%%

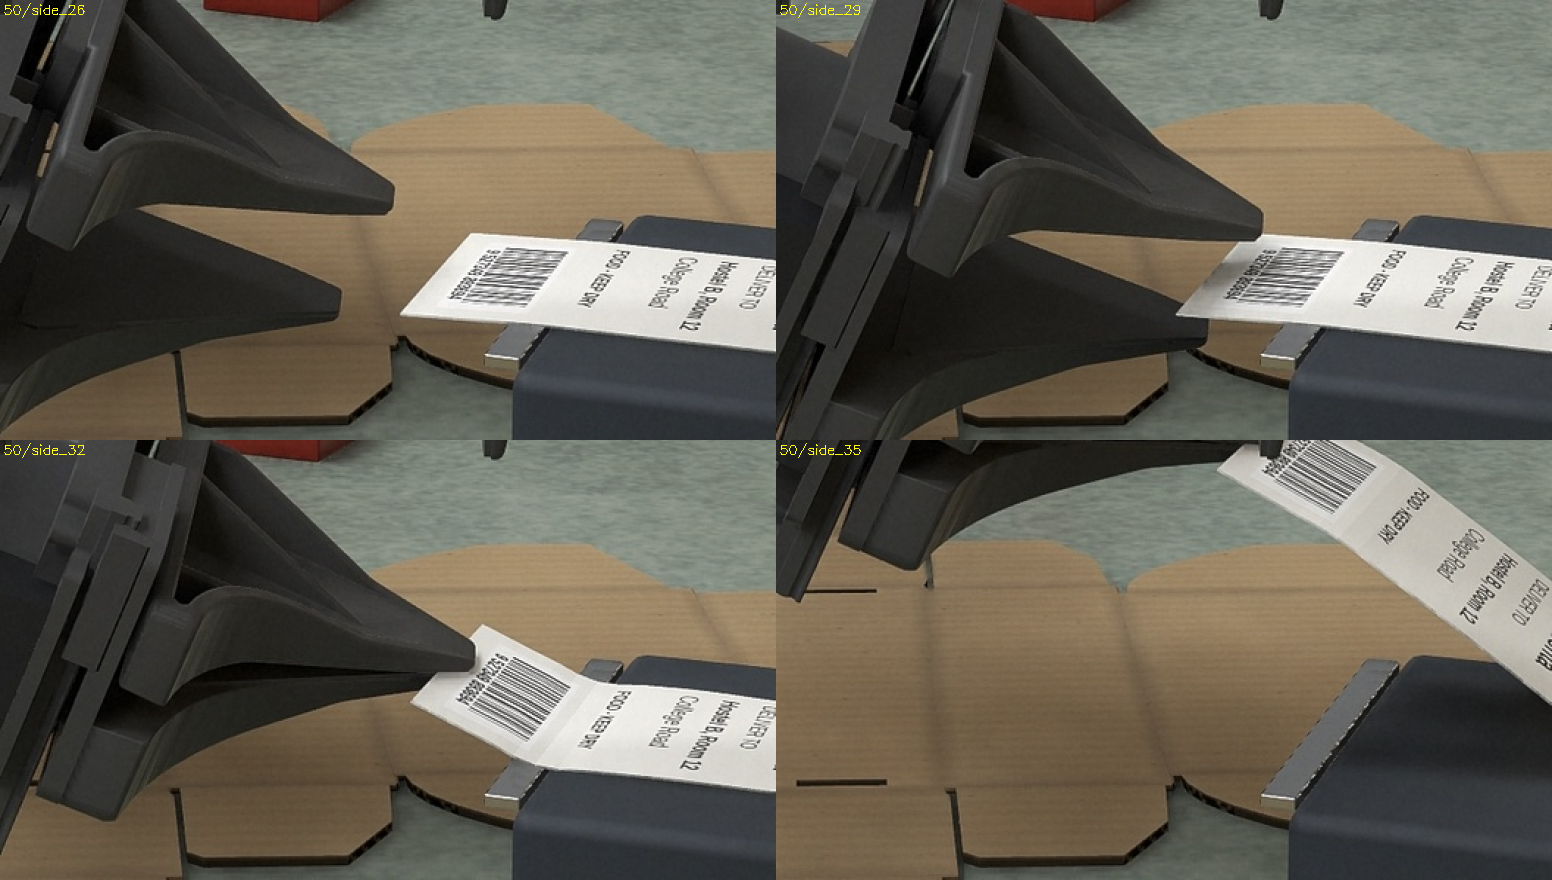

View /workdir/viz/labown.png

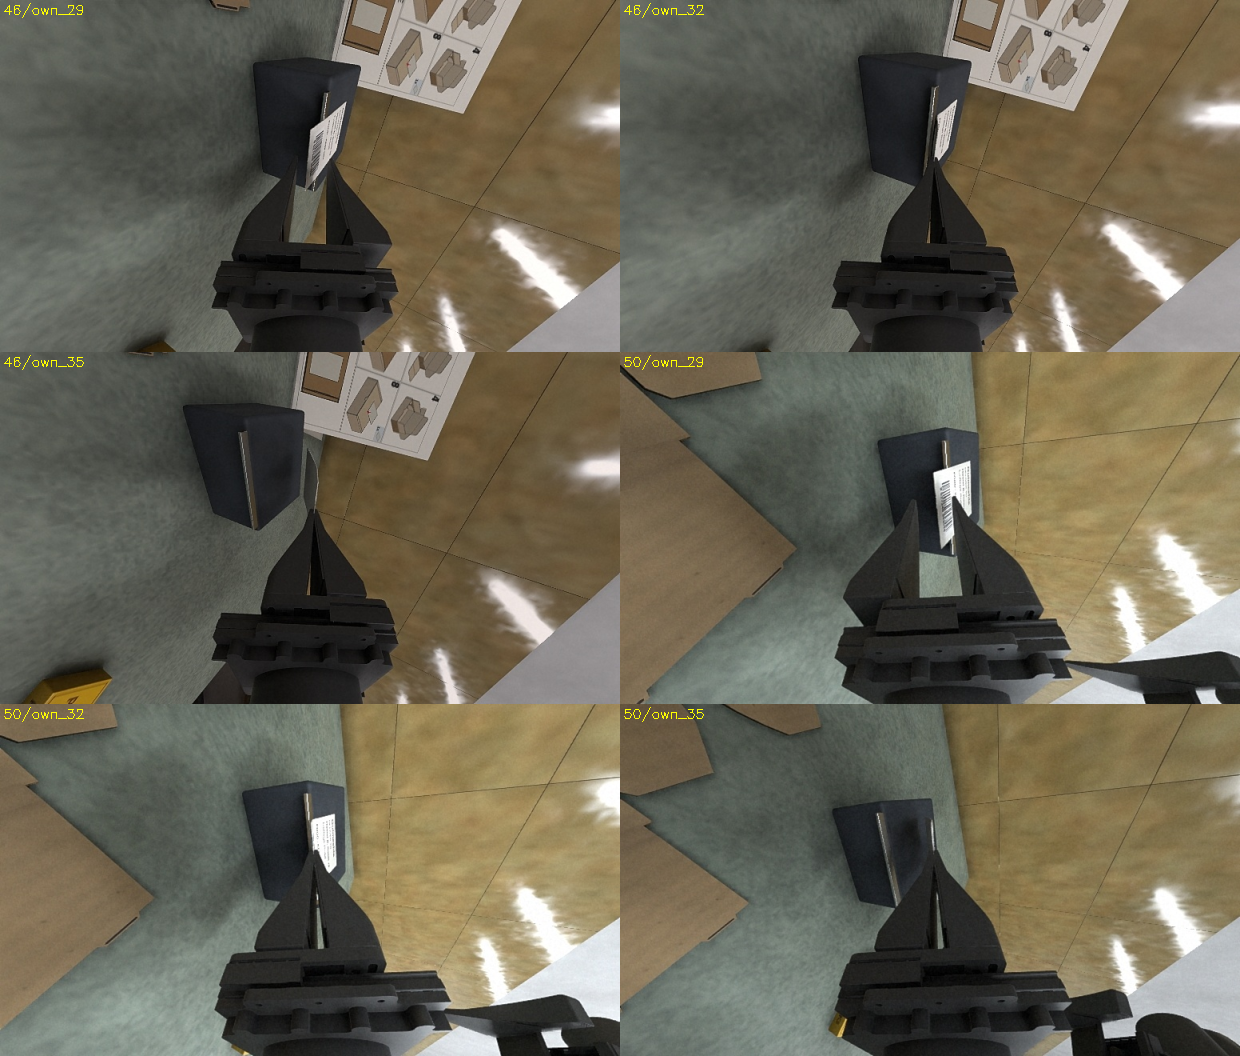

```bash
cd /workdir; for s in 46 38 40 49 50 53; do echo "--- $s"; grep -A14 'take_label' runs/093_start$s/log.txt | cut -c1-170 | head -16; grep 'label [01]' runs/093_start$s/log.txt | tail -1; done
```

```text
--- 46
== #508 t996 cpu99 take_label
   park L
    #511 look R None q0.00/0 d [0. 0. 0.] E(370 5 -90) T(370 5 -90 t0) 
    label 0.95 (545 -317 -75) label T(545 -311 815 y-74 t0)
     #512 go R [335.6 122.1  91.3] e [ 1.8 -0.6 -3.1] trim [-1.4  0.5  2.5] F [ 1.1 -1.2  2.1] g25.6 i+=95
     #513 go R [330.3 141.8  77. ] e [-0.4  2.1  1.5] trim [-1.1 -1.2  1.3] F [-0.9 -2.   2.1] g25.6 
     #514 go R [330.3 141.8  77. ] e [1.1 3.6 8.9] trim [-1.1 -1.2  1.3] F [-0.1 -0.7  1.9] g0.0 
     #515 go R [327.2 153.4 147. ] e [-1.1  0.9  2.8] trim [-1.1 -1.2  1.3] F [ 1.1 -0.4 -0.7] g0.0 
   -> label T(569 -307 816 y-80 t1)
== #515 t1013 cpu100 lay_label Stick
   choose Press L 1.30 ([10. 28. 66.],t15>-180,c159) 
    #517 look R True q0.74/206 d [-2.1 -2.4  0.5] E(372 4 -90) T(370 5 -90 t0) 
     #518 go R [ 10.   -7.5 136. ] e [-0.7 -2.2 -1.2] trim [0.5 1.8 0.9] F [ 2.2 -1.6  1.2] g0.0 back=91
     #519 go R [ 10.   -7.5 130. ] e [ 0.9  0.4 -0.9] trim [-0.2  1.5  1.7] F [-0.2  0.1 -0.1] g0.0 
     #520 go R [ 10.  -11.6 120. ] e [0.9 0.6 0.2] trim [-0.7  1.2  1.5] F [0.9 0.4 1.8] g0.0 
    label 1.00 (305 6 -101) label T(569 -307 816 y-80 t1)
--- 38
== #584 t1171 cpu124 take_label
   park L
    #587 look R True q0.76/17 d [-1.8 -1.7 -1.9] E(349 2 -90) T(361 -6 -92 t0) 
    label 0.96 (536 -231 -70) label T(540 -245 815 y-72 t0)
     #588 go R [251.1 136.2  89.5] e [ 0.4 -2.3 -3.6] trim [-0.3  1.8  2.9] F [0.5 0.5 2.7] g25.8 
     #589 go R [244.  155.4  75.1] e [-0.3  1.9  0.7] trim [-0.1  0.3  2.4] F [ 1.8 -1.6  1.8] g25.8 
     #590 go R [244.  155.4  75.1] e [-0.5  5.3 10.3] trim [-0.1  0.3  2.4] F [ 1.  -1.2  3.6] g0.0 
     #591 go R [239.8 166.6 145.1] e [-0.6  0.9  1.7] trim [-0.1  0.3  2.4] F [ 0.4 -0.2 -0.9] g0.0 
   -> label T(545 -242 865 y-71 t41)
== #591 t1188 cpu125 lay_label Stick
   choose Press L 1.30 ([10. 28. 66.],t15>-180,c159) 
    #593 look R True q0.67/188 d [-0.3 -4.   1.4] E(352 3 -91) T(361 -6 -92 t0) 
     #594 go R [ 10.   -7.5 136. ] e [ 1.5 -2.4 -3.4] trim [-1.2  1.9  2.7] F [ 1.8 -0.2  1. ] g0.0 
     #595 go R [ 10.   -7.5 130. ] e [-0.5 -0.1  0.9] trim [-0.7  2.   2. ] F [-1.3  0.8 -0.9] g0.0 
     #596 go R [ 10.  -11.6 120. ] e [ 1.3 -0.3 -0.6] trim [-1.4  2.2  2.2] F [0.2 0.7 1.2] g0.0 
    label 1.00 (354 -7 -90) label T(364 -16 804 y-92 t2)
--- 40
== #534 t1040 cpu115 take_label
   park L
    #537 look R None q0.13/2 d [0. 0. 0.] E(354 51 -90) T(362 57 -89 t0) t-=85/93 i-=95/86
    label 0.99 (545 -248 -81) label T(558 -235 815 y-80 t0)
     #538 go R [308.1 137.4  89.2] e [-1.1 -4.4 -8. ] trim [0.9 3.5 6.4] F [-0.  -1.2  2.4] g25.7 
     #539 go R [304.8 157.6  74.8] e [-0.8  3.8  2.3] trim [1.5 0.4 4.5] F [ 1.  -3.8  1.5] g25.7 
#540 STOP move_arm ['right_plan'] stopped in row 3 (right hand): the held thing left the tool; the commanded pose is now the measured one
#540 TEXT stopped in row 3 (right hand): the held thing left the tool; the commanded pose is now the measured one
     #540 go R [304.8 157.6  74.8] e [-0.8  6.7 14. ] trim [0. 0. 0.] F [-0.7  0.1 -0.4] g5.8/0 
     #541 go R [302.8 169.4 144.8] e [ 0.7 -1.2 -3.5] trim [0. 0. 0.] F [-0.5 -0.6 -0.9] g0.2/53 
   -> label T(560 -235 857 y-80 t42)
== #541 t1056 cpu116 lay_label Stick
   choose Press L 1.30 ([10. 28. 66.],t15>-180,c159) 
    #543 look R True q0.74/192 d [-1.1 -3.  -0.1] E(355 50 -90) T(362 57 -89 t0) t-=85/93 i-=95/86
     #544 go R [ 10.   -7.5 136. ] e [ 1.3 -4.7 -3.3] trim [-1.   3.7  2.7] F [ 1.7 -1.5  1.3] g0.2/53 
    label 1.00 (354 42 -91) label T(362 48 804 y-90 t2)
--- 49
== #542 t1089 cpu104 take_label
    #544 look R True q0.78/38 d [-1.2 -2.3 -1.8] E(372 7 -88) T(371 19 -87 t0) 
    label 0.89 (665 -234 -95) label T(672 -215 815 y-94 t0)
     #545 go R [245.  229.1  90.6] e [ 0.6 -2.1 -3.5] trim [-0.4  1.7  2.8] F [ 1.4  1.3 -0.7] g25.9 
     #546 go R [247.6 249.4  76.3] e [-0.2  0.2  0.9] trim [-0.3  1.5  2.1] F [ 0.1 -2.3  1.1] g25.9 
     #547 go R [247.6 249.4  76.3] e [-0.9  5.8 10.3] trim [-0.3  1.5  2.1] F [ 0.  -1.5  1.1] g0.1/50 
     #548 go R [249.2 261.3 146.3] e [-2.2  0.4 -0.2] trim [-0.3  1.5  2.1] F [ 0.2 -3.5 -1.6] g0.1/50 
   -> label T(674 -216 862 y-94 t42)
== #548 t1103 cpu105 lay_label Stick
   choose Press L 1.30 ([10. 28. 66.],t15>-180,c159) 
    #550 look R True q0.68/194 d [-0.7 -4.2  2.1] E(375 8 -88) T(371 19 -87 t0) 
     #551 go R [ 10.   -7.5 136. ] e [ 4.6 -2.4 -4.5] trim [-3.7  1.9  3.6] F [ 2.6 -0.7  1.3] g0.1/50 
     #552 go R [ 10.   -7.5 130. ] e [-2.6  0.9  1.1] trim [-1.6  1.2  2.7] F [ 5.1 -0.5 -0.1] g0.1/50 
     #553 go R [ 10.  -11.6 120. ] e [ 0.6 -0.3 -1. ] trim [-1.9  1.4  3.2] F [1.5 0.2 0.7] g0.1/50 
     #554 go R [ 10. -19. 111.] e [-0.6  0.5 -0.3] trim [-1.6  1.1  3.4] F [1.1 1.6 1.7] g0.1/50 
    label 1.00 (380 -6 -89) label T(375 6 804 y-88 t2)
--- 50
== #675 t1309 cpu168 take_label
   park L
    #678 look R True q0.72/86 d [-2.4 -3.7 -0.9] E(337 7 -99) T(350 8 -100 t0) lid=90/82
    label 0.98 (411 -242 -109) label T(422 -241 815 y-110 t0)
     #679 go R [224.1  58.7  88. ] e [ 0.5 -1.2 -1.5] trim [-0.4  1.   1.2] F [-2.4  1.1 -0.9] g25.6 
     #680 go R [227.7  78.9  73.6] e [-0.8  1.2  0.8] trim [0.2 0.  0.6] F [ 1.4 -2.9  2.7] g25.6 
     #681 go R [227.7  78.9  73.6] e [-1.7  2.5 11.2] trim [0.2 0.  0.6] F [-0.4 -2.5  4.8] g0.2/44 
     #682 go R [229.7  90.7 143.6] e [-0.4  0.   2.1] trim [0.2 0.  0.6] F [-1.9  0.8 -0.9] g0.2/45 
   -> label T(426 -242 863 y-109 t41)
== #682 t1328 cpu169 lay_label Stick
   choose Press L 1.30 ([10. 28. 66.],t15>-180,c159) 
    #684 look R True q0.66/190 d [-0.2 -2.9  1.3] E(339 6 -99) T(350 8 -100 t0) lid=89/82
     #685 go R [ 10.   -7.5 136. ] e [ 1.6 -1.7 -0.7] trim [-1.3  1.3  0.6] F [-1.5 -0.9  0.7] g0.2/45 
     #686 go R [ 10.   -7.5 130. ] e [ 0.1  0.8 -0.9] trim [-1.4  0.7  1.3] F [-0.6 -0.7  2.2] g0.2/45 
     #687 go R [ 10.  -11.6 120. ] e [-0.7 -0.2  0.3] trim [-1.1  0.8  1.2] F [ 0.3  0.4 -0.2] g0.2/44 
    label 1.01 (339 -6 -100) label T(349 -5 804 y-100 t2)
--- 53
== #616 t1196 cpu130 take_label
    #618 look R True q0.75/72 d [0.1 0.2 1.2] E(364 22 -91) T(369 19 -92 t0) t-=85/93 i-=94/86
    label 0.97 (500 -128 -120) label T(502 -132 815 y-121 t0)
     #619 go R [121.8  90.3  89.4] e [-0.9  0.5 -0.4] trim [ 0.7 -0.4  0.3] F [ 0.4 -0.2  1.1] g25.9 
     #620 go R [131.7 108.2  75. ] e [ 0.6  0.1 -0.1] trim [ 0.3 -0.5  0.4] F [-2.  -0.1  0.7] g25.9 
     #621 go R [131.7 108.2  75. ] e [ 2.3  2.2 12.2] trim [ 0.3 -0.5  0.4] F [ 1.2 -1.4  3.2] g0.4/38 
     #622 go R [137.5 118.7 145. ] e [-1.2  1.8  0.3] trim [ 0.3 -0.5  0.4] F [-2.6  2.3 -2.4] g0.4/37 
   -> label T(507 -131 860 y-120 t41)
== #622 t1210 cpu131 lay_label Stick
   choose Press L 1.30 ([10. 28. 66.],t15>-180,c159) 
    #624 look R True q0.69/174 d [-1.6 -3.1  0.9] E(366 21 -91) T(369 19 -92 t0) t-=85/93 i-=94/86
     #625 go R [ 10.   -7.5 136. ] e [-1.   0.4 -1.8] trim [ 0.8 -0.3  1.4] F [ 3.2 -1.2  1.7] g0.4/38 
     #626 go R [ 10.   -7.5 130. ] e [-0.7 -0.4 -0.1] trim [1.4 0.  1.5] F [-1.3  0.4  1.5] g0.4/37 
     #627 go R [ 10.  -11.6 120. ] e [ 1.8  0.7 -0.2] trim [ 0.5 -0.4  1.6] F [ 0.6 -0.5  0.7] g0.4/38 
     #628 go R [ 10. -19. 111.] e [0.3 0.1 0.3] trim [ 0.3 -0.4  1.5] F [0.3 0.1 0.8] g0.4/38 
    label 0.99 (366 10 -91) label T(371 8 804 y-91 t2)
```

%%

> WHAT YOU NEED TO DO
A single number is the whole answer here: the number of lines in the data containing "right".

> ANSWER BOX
2